Death Penalty Day: Europe underlines its firm opposition to capital punishment
Ahead of the World and European Day against the Death Penalty (10 October), the 47-nation Council of Europe and the 28-member European Union have issued a joint declaration underlining their firm opposition to capital punishment and calling on countries across Europe to move towards abolition.
The declaration from Council of Europe Secretary General Thorbjørn Jagland and the EU’s High Representative for Foreign Affairs and Security Policy, Federica Mogherini, points out that no Council of Europe or EU member states have carried out executions since 1997.
It also calls on those European countries which have not yet done so to ratify two protocols to the European Convention on Human Rights which aim to abolish the death penalty.

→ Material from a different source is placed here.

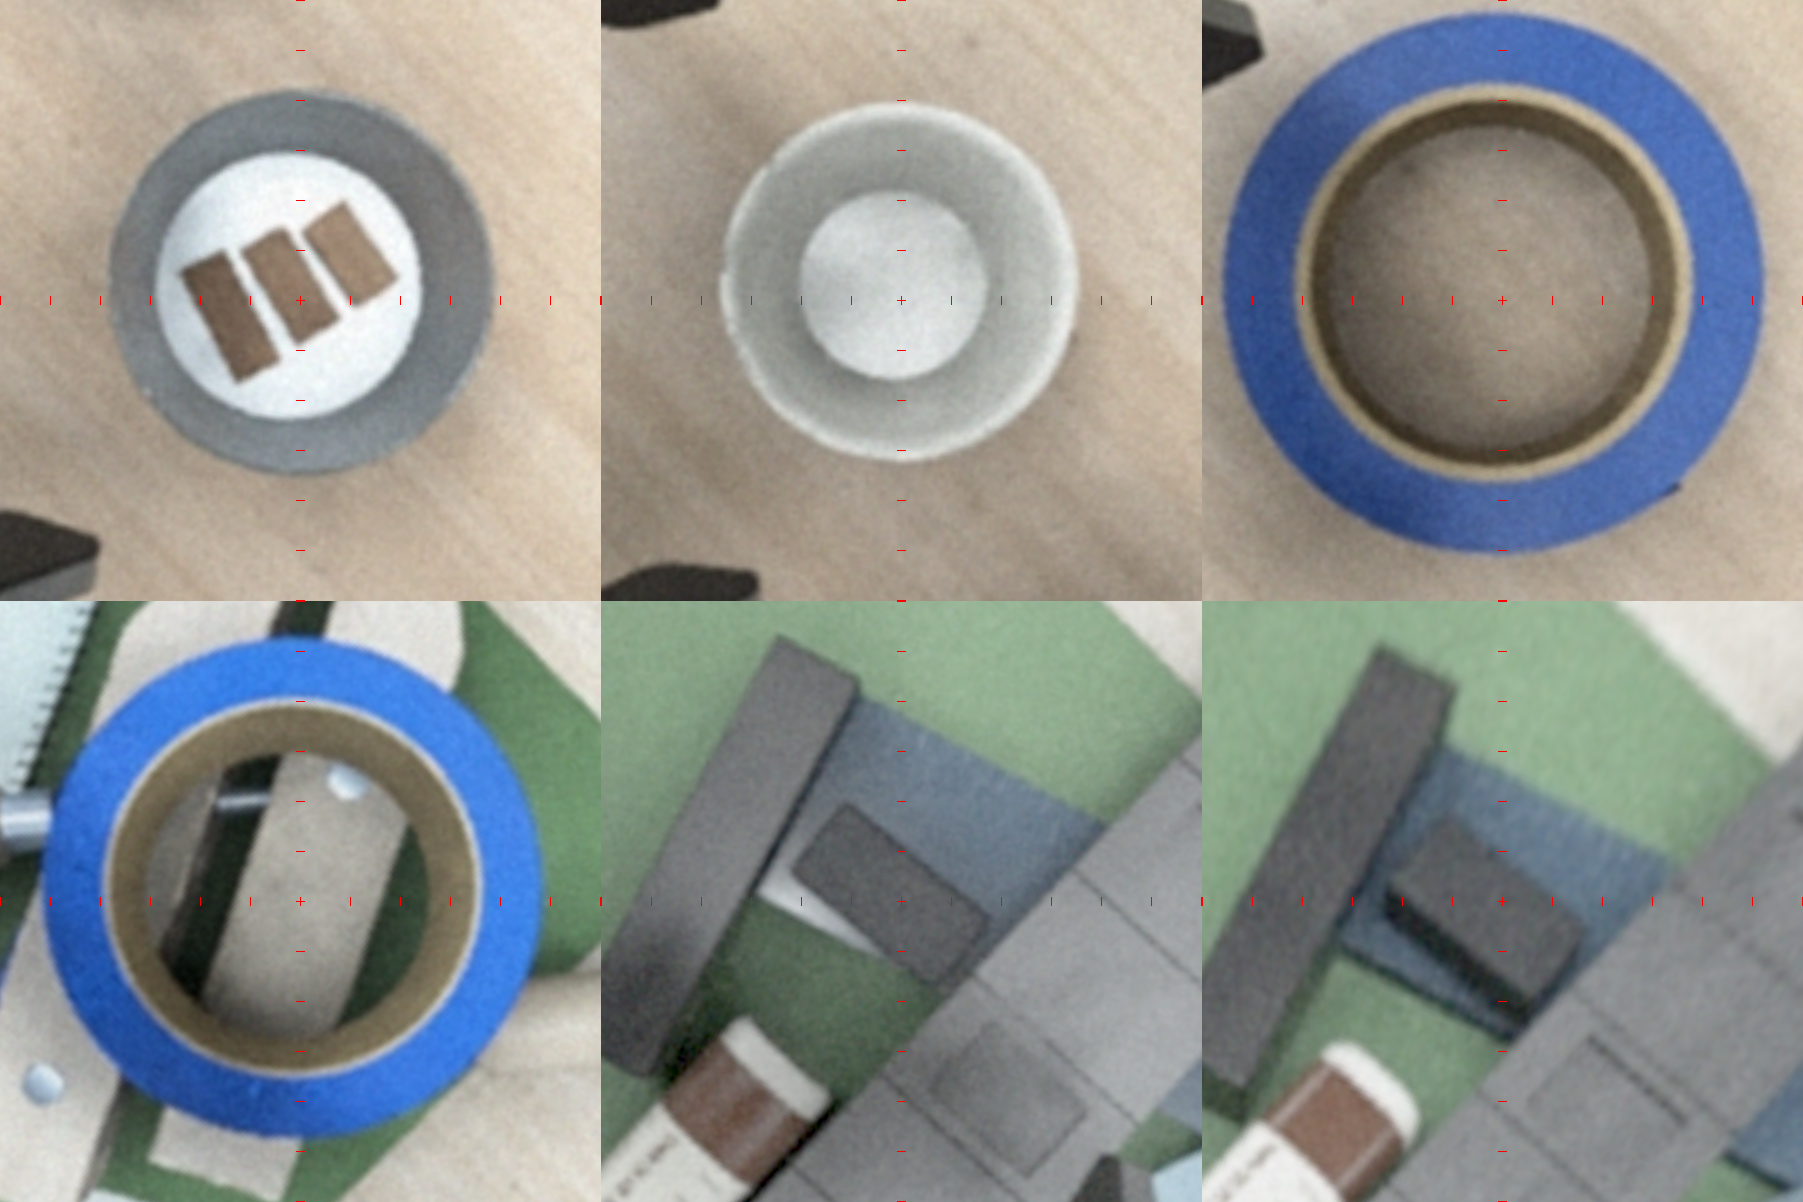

“On the European and World Day against the Death Penalty, the Council of Europe and the European Union reaffirm their strong opposition to capital punishment. The death penalty is inhuman and degrading treatment, does not have any proven significant deterrent effect, and allows judicial errors to become irreversible and fatal.
No execution has been carried out in our member states for eighteen years. The Council of Europe and the European Union urge all European States to ratify the protocols to the European Convention on Human Rights which aim at the abolition of the death penalty.

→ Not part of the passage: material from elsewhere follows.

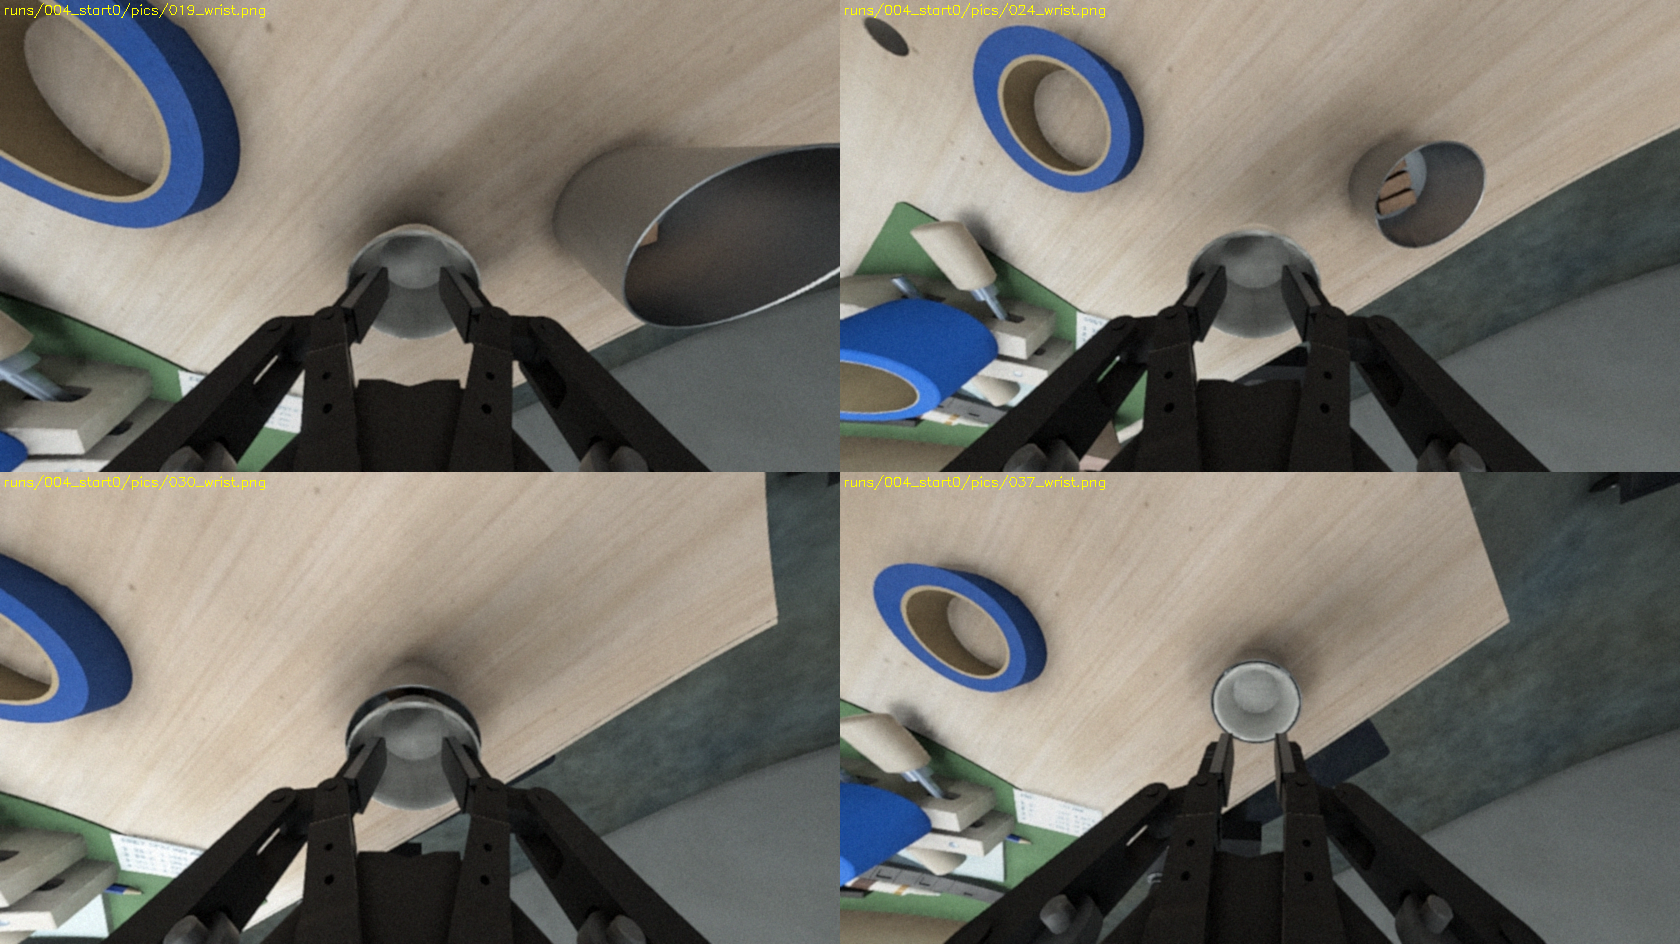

The Council of Europe and the European Union deplore the continuing use of the death penalty in Belarus. They strongly urge the authorities of Belarus to commute the remaining death sentences and establish without delay a formal moratorium on executions as a first step towards abolition of the death penalty.

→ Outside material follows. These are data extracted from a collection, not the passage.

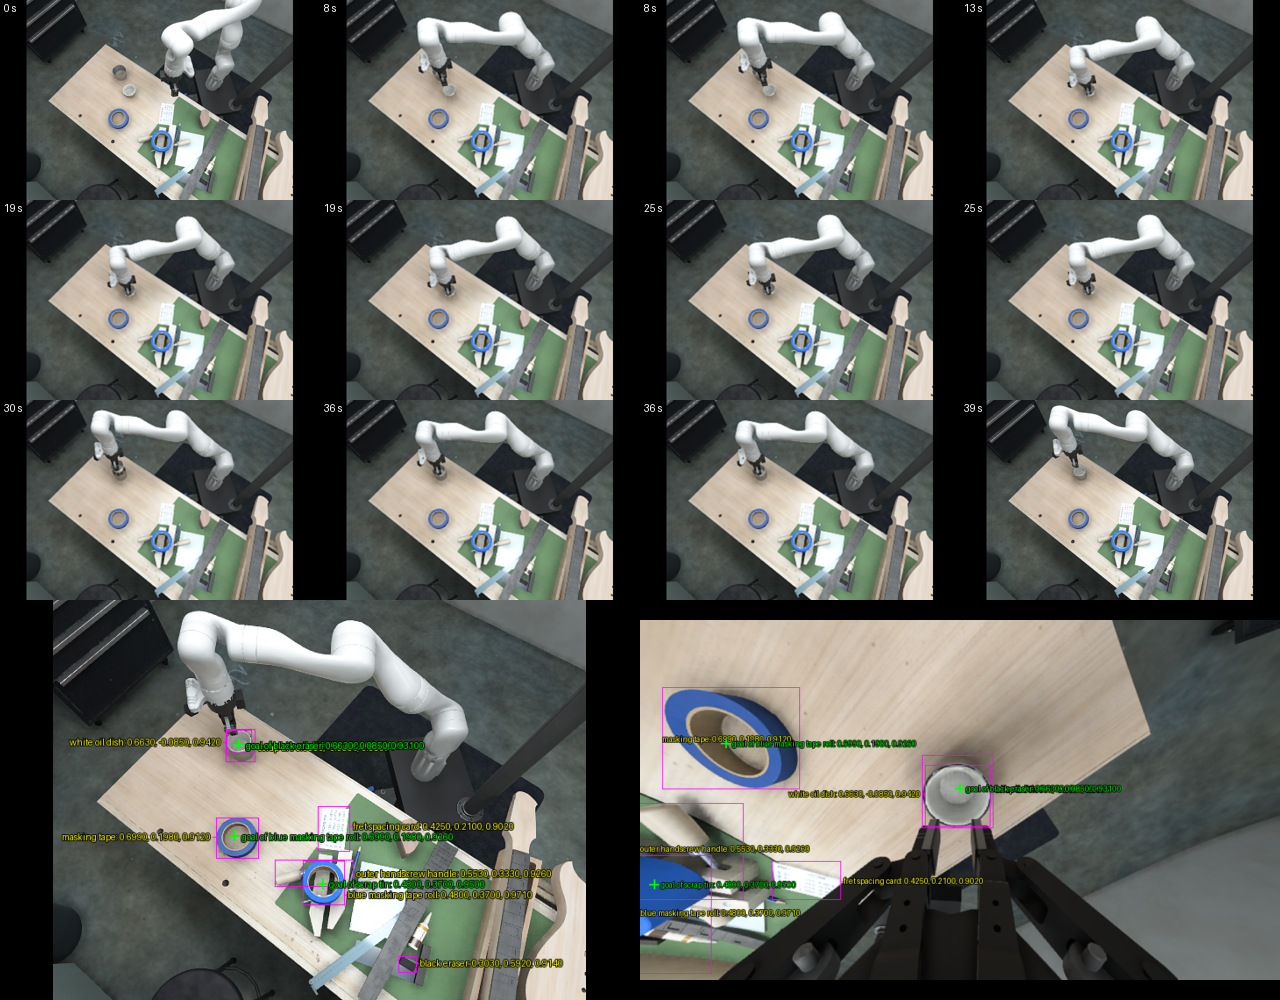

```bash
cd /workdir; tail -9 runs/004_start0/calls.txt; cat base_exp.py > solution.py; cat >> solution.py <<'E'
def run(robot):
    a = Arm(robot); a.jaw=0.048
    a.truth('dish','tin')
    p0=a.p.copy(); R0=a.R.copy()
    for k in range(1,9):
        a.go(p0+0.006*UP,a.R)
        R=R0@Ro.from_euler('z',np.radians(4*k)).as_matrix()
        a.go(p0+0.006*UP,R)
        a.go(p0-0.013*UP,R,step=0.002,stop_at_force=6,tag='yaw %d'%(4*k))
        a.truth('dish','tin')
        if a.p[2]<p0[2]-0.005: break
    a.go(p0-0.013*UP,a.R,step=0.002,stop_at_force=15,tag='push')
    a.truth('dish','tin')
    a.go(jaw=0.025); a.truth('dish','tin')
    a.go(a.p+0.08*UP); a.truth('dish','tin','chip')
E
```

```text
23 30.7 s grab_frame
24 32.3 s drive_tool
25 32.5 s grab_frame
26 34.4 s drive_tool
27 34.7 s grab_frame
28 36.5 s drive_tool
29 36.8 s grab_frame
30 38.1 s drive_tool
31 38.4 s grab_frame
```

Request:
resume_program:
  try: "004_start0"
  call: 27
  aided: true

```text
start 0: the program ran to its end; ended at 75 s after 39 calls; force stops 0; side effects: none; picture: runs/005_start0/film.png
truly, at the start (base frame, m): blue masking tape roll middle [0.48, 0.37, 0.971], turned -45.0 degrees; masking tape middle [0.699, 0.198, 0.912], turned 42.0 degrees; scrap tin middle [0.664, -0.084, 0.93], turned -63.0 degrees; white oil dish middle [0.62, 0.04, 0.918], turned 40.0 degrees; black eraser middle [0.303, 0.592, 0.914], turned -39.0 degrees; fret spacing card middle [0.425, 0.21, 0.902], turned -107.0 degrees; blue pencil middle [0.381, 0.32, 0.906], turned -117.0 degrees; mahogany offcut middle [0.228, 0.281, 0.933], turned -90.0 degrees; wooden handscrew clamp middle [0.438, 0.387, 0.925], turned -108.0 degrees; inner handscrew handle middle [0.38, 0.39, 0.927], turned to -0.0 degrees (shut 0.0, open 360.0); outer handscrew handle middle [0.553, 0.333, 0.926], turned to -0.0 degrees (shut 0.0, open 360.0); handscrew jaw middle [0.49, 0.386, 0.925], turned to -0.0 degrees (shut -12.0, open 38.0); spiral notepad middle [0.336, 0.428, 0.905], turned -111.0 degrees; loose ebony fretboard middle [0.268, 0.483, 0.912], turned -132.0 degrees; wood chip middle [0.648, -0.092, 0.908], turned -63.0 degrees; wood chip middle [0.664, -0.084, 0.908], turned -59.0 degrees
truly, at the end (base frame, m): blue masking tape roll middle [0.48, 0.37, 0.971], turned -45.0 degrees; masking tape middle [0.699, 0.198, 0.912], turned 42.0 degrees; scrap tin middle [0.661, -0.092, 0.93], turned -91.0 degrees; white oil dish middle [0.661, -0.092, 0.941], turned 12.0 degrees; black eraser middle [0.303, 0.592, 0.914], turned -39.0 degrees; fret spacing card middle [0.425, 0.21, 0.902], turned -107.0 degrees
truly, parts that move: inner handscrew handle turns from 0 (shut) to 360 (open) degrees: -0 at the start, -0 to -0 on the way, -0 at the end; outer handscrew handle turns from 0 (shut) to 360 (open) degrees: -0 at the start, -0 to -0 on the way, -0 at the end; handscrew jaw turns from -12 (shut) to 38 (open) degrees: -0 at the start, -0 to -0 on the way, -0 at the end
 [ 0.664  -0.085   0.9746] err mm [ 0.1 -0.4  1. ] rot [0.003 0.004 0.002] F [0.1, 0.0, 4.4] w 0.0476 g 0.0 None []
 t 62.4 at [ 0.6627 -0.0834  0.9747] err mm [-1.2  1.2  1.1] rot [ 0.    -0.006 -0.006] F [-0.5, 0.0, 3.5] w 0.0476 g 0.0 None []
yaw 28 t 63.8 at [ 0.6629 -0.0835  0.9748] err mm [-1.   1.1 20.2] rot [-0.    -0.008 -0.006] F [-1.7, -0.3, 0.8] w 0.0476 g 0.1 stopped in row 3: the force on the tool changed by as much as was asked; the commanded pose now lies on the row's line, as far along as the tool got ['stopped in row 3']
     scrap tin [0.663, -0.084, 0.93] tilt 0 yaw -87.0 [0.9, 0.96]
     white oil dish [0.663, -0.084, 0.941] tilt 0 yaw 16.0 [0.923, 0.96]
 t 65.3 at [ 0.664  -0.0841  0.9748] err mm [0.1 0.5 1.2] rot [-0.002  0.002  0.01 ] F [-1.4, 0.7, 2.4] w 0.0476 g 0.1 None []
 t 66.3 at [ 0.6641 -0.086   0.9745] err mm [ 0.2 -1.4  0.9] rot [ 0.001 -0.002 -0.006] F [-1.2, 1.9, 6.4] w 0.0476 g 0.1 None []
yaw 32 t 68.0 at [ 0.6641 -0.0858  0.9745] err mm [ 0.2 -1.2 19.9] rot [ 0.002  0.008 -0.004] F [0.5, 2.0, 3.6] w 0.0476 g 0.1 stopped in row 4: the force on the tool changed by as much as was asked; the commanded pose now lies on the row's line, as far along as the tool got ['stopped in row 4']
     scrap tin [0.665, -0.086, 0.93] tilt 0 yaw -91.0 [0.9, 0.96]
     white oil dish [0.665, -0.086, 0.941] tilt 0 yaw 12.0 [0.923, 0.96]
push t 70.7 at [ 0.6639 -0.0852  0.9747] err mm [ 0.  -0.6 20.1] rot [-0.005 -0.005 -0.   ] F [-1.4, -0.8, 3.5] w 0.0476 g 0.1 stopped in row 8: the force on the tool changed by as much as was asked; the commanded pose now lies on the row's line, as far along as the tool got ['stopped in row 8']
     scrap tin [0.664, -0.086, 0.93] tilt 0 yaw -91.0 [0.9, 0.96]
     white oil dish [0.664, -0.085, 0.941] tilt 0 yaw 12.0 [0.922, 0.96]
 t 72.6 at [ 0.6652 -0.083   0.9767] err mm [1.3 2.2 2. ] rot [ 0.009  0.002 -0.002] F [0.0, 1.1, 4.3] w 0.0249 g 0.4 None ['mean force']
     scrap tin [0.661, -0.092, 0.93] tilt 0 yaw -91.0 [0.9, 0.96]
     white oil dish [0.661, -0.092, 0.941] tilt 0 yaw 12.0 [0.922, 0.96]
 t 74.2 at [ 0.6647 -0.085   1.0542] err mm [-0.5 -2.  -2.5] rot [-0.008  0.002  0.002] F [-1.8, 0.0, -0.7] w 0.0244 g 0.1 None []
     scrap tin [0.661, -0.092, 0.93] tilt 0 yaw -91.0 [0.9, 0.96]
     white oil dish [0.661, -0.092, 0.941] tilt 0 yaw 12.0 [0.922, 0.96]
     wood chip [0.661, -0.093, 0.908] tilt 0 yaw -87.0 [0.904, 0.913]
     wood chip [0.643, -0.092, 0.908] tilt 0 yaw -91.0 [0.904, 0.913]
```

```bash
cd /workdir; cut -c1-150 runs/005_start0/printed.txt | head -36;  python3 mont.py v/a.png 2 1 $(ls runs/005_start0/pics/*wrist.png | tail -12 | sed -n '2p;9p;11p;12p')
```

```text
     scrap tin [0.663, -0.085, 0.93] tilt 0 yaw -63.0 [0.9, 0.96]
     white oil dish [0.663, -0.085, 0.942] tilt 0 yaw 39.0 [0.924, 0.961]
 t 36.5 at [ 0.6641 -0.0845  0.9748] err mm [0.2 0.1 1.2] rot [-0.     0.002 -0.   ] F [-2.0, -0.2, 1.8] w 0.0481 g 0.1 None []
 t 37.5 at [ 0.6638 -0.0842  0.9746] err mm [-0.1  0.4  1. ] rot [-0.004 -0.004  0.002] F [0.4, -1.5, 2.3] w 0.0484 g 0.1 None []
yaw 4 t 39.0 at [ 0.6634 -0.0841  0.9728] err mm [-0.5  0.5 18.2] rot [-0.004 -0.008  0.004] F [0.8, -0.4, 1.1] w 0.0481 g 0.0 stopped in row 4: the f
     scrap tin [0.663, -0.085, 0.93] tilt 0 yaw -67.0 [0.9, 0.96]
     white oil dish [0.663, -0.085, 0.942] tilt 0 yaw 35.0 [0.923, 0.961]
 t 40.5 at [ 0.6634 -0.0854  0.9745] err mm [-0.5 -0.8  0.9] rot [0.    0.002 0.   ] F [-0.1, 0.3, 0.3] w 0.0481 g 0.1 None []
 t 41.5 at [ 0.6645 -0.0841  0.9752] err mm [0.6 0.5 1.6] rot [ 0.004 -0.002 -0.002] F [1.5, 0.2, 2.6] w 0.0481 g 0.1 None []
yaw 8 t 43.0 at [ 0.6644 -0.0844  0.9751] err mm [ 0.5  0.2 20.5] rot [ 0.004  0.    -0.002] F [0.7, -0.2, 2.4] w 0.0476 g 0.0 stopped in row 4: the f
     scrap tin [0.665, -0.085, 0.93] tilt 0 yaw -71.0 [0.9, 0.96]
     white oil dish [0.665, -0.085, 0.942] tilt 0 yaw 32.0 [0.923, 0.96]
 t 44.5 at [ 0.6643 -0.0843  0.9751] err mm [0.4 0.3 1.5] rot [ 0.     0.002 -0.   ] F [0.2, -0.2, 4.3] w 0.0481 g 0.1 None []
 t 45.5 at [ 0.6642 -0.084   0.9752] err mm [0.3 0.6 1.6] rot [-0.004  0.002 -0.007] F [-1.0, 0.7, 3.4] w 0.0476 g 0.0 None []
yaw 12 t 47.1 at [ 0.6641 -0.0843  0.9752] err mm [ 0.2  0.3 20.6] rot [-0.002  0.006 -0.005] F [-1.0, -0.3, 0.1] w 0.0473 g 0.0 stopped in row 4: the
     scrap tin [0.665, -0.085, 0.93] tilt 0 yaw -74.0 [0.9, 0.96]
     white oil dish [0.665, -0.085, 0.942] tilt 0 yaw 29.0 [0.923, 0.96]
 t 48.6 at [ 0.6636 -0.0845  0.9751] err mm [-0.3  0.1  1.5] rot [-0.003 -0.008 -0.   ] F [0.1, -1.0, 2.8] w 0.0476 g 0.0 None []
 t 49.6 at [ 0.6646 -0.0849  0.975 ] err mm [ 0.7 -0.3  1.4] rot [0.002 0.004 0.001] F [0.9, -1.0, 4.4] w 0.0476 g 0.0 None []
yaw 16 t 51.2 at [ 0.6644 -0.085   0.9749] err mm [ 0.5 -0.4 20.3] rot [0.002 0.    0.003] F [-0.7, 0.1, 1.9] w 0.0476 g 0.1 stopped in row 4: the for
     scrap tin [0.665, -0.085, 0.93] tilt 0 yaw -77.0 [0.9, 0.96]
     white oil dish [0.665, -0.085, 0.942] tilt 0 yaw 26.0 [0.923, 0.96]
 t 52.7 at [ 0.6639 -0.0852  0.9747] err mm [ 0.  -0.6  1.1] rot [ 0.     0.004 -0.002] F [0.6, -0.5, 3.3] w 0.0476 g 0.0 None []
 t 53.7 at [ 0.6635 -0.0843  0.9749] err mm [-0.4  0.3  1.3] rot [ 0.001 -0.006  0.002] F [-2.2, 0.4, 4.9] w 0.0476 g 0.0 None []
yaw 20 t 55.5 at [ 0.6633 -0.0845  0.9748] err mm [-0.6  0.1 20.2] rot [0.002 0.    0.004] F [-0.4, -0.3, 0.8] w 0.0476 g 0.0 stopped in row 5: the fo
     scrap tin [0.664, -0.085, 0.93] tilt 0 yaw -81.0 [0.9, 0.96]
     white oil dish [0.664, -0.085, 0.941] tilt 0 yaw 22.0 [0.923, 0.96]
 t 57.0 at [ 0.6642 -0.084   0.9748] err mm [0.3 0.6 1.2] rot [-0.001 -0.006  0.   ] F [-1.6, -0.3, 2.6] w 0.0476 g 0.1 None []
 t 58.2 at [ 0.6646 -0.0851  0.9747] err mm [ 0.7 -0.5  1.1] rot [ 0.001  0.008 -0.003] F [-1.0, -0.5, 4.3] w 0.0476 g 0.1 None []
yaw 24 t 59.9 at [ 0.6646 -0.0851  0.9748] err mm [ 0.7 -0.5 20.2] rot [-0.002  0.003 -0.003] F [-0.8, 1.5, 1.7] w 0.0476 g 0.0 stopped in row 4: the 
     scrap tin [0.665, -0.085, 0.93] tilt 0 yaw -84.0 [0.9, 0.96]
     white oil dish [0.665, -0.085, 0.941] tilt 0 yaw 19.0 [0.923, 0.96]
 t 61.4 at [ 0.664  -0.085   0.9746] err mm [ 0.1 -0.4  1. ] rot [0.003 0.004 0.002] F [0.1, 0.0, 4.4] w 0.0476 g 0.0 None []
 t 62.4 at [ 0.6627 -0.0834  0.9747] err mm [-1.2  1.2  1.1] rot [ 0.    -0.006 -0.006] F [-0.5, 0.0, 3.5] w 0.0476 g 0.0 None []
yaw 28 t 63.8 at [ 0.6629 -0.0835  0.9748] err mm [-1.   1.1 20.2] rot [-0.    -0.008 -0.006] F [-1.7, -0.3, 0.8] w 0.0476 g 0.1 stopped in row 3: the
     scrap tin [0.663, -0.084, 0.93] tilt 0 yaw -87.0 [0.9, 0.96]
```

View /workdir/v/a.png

The Council of Europe and the European Union note with concern that the number of executions of persons for drug offences has increased during the last year in the few states that apply the death penalty to those offences. Both Organizations are particularly alarmed when this involves the execution of minors, which is contrary to international law. It is all the closer to heart because some European citizens have been executed in 2015 and others are still on death row for drug-related offences.
The Council of Europe and the European Union welcome the Resolution of the United Nations General Assembly on a moratorium on the use of the death penalty adopted on 18 December 2014. With an increasing number of votes in favour of that resolution compared to the previous four resolutions of this kind, and with almost two thirds of countries in the world having abolished the death penalty in either law or practice, there exists now a clear global trend towards the abolition of capital punishment,” is said in a joint Declaration by the European Union High Representative for Foreign Affairs and Security Policy, Federica Mogherini, and the Secretary General of the Council of Europe, Thorbjørn Jagland.